VANCOUVER, C.-B.: – Le Centre de justice pour les libertés constitutionnelles (CJLC) annonce que des avocats financés par le CJLC ont fait parvenir une mise en demeure au gouvernement de la Colombie-Britannique lui demandant d’annuler immédiatement les fermetures prévues au parc Joffre Lakes, soutenant que celles-ci sont excessives, discriminatoires et incompatibles tant avec la loi provinciale qu’avec les protections garanties par la Charte.
Plus tôt cette année, la province a annoncé le maintien de fermetures temporaires du parc afin de réserver l’accès, à certaines périodes déterminées, aux membres de la Nation Lil’wat et de la Nation N’Quatqua pour la tenue d’activités culturelles. Situé à environ 35 kilomètres à l’est de Pemberton, le long de l’autoroute 99 dans la région Sea-to-Sky de la Colombie-Britannique, le parc Joffre Lakes est l’une des destinations de randonnée les plus populaires de la province. Il a accueilli près de 200 000 visiteurs en 2019, avant l’instauration de restrictions d’accès et de systèmes de réservation.
La lettre soutient que le parc Joffre Lakes, à titre de parc provincial de catégorie A, existe en vertu du Park Act « pour l’inspiration, l’usage et le plaisir du public » et que l’exclusion du public pendant de longues périodes au cours de la haute saison est incompatible avec cet objectif législatif.
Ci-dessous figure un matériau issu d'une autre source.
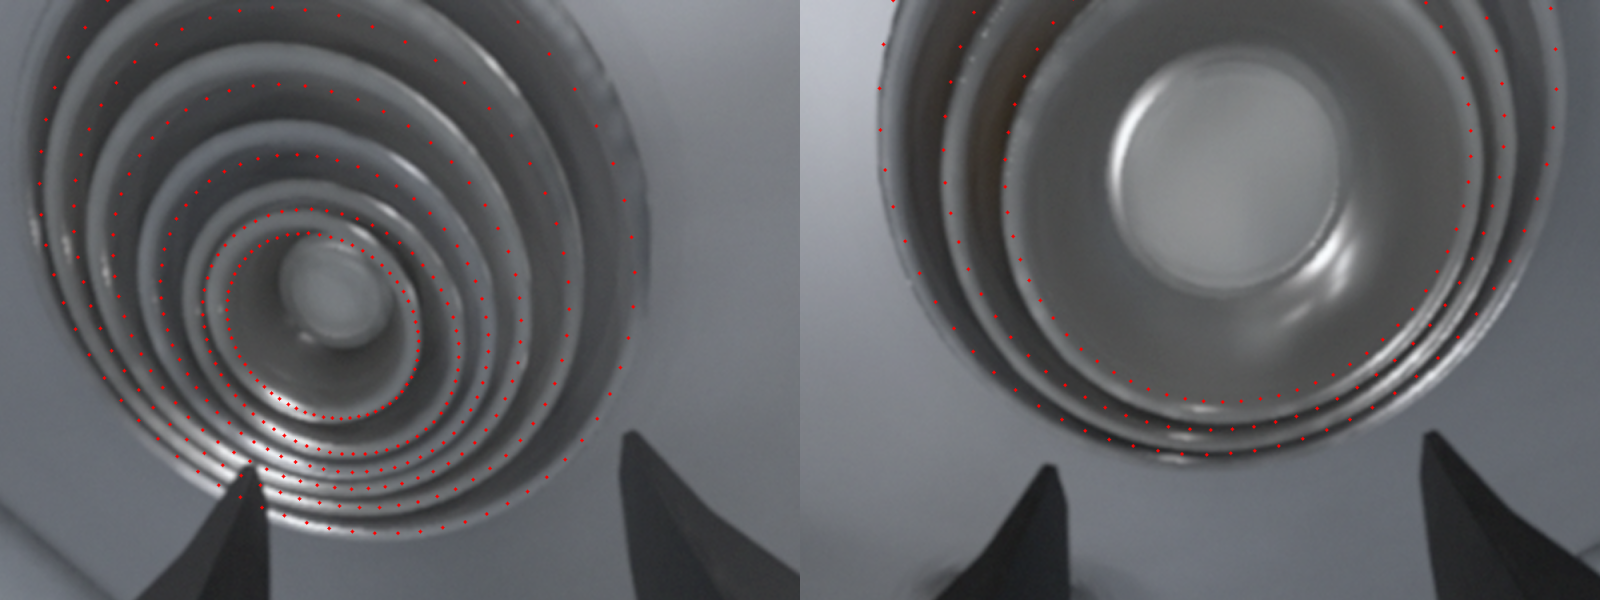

Elle affirme également que le fait de réserver l’accès au parc exclusivement à certains groupes en fonction de leur race ou de leur origine ethnique contrevient aux articles 6 et 15(1) de la Charte, qui garantissent respectivement les droits à la mobilité ainsi que l’égalité devant la loi et le bénéfice égal de la loi sans discrimination.
« Le gouvernement provincial a l’obligation de gérer les parcs au bénéfice de l’ensemble du public », a déclaré l’avocat constitutionnaliste Marty Moore. « Rien n’indique que le gouvernement provincial ait tenu compte des droits constitutionnels du public lorsqu’il a décidé d’exclure complètement le public du parc Joffre Lakes, qui couvre 1 487 hectares, pendant 31 jours. »
La lettre demande à la province de renverser immédiatement sa décision et prévient que des procédures judiciaires pourraient être engagées si cette politique demeure en vigueur.
Le CJLC est le principal organisme canadien de défense des libertés civiles. Il protège les droits fondamentaux devant les tribunaux et dans le débat public. Fondé en 2010, le CJLC finance des avocats partout au Canada, dépend entièrement des dons pour accomplir sa mission et remet des reçus officiels aux fins de l’impôt à ses donateurs.